Walking in silence for a time, Natalia was able to rest her mind. Catalyst was paying more attention to her than their surroundings so he hadn't noticed the noises coming from the swamp. He had no idea they were once again being stalked.

Without so much as a ripple in the water, a Blemmye rose behind them, slashing and tearing at the air as it tried to grab one of them. Smacking the Blemmye with the fitsall, Catalyst took Natalia by the hand and ran, leaving the Blemmye on its back in the swamp.

Well aware of the sounds around them now, Catalyst could hear the sounds of hooves splashing through the water trampling the Blemmye as the beast headed straight for them.

“What now?” said Catalyst, not knowing which way to run.

Grabbing Catalyst, Natalia dragged him behind some trees as the splashing of the hooves came to a stop and the gurgling from the Blemmye faded with its life.

Peeking around the tree, Catalyst came face to face with a Horrabbull, standing eight feet at the shoulders, with the body of a bull and the head of a horse. Catalyst just froze. He had seen these beasts before but had never been this close to one.

Natalia could only see the enormous rear end of the beast. She took Catalyst by the arm and pulled him away ever so quietly. They moved from tree to bush to tree trying to escape the huge animal, but being the size of an elephant the Horrabbull had no trouble following behind them at a gentle trot.

“Here it comes! Run, Catalyst!” yelled Natalia as she tried to make a dash for it.

Pulled back by Catalyst, Natalia found herself standing right beside Catalyst and his new friend the Horrabbull. It didn't take much for a gentle nudge of its nose to wipe away Natalia’s fears.

“Well imagine that, it saved us from that Blemmye and it wanted to say hi,” said Catalyst.

“What is this thing?” asked Natalia amazed by its gentle nature.

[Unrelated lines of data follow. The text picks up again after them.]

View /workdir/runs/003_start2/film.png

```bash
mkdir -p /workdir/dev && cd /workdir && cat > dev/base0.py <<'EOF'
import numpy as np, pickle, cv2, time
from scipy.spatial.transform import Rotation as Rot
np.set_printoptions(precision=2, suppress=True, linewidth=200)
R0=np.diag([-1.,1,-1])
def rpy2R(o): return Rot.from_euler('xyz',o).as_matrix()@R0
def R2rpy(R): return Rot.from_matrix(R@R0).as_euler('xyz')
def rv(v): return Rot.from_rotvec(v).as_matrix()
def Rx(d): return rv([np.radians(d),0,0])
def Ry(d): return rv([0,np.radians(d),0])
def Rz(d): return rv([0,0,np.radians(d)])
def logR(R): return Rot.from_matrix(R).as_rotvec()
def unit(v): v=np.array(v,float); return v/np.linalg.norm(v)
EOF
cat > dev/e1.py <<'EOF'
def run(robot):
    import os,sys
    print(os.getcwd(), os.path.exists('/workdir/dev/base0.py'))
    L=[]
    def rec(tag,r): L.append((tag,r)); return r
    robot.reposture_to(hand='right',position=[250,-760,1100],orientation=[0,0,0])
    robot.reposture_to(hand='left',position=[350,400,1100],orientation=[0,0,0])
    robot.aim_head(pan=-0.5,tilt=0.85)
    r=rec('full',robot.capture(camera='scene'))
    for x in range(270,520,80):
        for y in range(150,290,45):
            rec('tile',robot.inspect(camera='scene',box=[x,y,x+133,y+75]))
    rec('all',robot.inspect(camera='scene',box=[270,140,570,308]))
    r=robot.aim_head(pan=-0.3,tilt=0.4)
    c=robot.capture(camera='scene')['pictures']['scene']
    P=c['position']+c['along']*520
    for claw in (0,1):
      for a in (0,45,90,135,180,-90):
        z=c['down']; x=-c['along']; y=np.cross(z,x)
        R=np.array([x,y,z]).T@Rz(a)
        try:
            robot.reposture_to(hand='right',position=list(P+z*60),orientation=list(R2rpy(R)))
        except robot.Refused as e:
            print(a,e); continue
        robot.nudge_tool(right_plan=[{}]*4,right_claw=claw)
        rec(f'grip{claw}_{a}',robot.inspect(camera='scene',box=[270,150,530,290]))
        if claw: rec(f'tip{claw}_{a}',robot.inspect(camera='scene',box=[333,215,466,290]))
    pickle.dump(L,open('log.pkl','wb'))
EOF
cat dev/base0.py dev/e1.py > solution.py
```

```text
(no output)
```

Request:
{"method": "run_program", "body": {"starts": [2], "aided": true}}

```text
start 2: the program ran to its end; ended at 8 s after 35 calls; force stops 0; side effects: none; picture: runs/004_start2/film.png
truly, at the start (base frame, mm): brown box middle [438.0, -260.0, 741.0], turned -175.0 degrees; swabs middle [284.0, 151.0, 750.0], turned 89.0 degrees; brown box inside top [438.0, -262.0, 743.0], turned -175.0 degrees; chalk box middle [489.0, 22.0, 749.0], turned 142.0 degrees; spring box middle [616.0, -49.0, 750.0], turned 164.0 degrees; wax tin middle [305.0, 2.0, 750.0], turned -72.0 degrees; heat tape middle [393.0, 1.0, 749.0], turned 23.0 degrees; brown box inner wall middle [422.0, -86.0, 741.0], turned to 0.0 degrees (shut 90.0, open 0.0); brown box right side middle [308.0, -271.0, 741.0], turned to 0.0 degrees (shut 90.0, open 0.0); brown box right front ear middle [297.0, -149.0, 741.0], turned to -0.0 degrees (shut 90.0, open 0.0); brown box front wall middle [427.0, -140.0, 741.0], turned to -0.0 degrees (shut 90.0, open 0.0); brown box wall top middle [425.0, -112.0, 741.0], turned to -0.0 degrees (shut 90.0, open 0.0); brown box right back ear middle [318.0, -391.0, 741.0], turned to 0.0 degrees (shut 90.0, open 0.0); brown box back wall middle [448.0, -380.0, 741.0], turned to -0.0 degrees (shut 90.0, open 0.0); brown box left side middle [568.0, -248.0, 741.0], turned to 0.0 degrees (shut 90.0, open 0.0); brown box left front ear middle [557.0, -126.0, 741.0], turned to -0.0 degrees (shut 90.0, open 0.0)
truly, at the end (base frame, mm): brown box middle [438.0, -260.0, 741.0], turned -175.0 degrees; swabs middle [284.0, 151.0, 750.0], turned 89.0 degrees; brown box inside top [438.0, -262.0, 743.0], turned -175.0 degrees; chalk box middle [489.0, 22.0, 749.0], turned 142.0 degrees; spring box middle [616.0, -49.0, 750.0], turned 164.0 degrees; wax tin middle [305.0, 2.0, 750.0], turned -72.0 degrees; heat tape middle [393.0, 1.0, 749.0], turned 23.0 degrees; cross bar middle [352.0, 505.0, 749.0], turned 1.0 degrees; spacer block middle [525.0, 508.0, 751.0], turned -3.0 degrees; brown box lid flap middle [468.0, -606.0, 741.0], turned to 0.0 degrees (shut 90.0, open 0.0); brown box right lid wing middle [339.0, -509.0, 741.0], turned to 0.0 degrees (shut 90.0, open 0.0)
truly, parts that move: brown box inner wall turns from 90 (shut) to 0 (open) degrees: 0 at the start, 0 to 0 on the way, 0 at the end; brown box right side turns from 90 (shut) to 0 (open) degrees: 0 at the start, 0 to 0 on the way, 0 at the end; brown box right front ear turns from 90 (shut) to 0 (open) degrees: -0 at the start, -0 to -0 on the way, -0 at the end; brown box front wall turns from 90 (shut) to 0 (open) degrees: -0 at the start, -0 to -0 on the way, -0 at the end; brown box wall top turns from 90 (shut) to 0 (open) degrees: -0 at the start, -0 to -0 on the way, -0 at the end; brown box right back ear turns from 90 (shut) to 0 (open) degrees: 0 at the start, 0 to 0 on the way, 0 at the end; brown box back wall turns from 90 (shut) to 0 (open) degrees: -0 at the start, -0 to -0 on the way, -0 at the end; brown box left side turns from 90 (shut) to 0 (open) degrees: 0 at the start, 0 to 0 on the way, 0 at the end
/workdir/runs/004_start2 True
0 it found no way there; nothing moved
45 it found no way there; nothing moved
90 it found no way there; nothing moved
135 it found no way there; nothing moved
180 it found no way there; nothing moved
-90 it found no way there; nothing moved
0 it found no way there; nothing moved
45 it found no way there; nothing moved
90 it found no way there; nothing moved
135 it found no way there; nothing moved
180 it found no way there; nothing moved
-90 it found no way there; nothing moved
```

“It's a Horrabbull. Somewhere, somehow, someone must have cross-bred a horse and bull or they did it to themselves, but I doubt that,” replied Catalyst as he petted the beast.

“If they’re so gentle, why did you hide?” asked Natalia as she watched Catalyst stroke the Horrabbull’s face.

“I've never been this close to one before – I didn't know,” replied Catalyst, feeling silly.

After catching their breath for a moment and thanking the Horrabbull, Catalyst pulled Natalia back to their walk.

“Let's get out of here before something else happens,” said Catalyst as he took out the map again.

“This way, Natalia,” said Catalyst taking her by the hand to help her through the mud and water. Right behind them followed the Horrabbull, nudging them both.

“Well what do you think, Natalia – think it wants to give us a ride?” asked Catalyst jokingly.

“Well we could try getting on, but you first since it was your idea,” replied Natalia smiling at the thought of getting out of her boots and not having to struggle with the swamp all day.

“Me first, always me first, first in the swamp first in the houses, first up a tree. I thought you were Russian and were supposed to be braver than that,” said Catalyst trying to avoid climbing on to the Horrabbull.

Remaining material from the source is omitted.